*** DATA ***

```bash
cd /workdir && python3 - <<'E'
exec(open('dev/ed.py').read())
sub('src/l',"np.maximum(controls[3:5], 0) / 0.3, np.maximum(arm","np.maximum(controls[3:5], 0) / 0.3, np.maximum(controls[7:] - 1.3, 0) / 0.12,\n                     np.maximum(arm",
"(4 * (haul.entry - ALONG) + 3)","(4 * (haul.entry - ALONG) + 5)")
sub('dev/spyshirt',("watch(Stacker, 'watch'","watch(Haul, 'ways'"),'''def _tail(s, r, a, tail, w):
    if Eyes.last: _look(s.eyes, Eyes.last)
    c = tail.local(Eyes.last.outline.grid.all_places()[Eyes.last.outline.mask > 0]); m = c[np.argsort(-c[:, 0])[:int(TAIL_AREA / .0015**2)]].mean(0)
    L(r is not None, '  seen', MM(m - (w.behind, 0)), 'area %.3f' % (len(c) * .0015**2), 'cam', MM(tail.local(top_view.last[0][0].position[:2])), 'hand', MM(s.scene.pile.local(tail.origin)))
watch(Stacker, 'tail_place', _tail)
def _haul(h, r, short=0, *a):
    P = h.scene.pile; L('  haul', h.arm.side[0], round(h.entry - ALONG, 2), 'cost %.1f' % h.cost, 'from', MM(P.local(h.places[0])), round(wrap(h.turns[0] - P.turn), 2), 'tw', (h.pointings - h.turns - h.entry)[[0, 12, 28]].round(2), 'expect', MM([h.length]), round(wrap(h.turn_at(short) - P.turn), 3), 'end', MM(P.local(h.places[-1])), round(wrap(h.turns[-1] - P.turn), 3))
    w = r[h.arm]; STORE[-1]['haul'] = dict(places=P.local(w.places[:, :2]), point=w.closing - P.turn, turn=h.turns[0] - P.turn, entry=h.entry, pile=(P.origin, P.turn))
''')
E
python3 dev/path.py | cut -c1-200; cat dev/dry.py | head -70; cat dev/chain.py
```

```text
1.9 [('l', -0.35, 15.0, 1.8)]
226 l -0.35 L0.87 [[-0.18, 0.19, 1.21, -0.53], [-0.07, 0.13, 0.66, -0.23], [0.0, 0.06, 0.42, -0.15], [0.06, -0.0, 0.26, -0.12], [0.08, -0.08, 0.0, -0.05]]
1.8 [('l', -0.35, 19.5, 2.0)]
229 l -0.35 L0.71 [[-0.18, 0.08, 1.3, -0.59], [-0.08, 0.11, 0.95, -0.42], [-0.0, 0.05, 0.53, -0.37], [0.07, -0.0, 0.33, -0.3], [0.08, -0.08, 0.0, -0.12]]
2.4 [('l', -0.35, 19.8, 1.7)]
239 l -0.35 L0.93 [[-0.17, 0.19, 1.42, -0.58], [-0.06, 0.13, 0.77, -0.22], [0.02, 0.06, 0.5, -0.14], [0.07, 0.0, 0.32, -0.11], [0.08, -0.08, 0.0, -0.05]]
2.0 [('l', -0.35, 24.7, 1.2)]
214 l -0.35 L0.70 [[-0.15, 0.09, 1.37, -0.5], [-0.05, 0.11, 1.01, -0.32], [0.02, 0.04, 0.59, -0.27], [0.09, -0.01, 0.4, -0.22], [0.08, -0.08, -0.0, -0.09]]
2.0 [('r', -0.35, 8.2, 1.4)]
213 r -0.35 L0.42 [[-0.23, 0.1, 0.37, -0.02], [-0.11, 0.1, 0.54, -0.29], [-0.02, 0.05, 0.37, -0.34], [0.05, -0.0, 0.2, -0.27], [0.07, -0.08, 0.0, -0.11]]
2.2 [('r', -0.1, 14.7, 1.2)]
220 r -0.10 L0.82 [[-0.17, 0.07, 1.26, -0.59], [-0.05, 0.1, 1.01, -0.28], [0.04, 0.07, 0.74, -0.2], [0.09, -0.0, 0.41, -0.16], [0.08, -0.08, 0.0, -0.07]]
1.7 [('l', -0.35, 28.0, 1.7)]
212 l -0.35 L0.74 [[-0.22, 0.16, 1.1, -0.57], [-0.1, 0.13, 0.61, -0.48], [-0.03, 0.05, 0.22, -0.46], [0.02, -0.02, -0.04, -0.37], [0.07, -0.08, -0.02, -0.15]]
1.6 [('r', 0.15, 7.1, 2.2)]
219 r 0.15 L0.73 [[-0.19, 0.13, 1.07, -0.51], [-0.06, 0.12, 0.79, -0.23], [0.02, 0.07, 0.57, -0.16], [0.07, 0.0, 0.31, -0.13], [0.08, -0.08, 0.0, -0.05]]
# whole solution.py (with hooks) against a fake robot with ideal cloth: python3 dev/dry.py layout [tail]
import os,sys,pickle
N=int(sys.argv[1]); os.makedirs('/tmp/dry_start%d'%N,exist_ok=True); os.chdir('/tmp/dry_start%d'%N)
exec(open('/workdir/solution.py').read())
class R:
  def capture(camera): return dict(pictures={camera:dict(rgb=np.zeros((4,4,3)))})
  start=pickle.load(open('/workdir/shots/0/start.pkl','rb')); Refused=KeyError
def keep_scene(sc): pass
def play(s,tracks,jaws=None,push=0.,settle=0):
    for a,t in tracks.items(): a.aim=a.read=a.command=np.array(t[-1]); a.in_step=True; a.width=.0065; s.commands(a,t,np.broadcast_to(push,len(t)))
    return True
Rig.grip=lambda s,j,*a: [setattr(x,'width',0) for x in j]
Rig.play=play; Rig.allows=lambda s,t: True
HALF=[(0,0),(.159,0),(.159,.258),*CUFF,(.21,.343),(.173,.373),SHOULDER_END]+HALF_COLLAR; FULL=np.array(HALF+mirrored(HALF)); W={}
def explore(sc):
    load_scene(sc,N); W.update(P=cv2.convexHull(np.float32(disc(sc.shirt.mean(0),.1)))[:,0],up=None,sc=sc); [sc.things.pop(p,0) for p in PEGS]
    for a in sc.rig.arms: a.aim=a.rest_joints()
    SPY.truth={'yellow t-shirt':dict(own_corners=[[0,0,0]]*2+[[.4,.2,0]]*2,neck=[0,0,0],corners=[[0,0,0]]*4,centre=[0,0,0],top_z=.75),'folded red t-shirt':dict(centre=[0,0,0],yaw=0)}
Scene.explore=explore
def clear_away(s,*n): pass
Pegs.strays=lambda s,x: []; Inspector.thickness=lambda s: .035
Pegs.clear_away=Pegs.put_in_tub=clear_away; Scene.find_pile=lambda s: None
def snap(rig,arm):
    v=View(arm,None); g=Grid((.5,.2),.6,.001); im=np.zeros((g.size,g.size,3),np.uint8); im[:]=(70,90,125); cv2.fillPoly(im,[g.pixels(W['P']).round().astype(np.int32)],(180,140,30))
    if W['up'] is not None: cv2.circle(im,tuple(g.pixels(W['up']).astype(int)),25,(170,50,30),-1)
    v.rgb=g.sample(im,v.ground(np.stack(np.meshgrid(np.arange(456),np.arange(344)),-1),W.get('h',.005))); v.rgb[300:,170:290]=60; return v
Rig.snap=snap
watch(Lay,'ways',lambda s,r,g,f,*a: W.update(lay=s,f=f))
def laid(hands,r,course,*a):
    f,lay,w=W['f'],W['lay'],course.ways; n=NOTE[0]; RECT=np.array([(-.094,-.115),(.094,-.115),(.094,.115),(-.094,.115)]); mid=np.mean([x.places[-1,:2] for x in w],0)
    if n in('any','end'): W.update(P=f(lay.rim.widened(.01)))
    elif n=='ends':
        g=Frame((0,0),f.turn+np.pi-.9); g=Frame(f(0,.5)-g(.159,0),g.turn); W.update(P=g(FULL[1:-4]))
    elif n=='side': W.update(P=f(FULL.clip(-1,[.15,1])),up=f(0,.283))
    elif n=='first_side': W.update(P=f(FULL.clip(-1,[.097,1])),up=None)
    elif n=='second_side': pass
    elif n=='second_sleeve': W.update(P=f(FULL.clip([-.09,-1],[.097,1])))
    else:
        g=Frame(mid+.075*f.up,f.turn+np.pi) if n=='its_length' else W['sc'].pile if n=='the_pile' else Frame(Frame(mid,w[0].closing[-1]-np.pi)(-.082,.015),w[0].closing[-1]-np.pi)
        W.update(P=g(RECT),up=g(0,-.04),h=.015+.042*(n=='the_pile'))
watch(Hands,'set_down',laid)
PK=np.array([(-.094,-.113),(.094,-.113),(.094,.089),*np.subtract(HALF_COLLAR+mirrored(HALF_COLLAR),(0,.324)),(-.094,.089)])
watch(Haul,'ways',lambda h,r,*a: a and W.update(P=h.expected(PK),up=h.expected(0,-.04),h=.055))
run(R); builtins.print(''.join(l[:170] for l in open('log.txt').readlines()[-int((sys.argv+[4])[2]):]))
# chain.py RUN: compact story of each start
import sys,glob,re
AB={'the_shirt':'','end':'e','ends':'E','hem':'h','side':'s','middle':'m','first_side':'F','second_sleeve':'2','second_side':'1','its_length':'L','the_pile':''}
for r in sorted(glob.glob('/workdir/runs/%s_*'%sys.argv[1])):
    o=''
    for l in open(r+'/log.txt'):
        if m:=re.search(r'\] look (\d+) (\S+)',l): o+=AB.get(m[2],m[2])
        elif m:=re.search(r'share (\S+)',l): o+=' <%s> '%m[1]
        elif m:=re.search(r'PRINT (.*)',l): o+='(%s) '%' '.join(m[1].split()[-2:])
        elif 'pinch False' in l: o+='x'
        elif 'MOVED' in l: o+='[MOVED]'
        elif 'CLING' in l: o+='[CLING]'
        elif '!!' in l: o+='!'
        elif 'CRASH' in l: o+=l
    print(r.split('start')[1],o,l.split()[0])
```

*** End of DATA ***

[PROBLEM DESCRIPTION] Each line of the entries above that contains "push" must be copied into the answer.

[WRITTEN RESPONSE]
def play(s,tracks,jaws=None,push=0.,settle=0):
    for a,t in tracks.items(): a.aim=a.read=a.command=np.array(t[-1]); a.in_step=True; a.width=.0065; s.commands(a,t,np.broadcast_to(push,len(t)))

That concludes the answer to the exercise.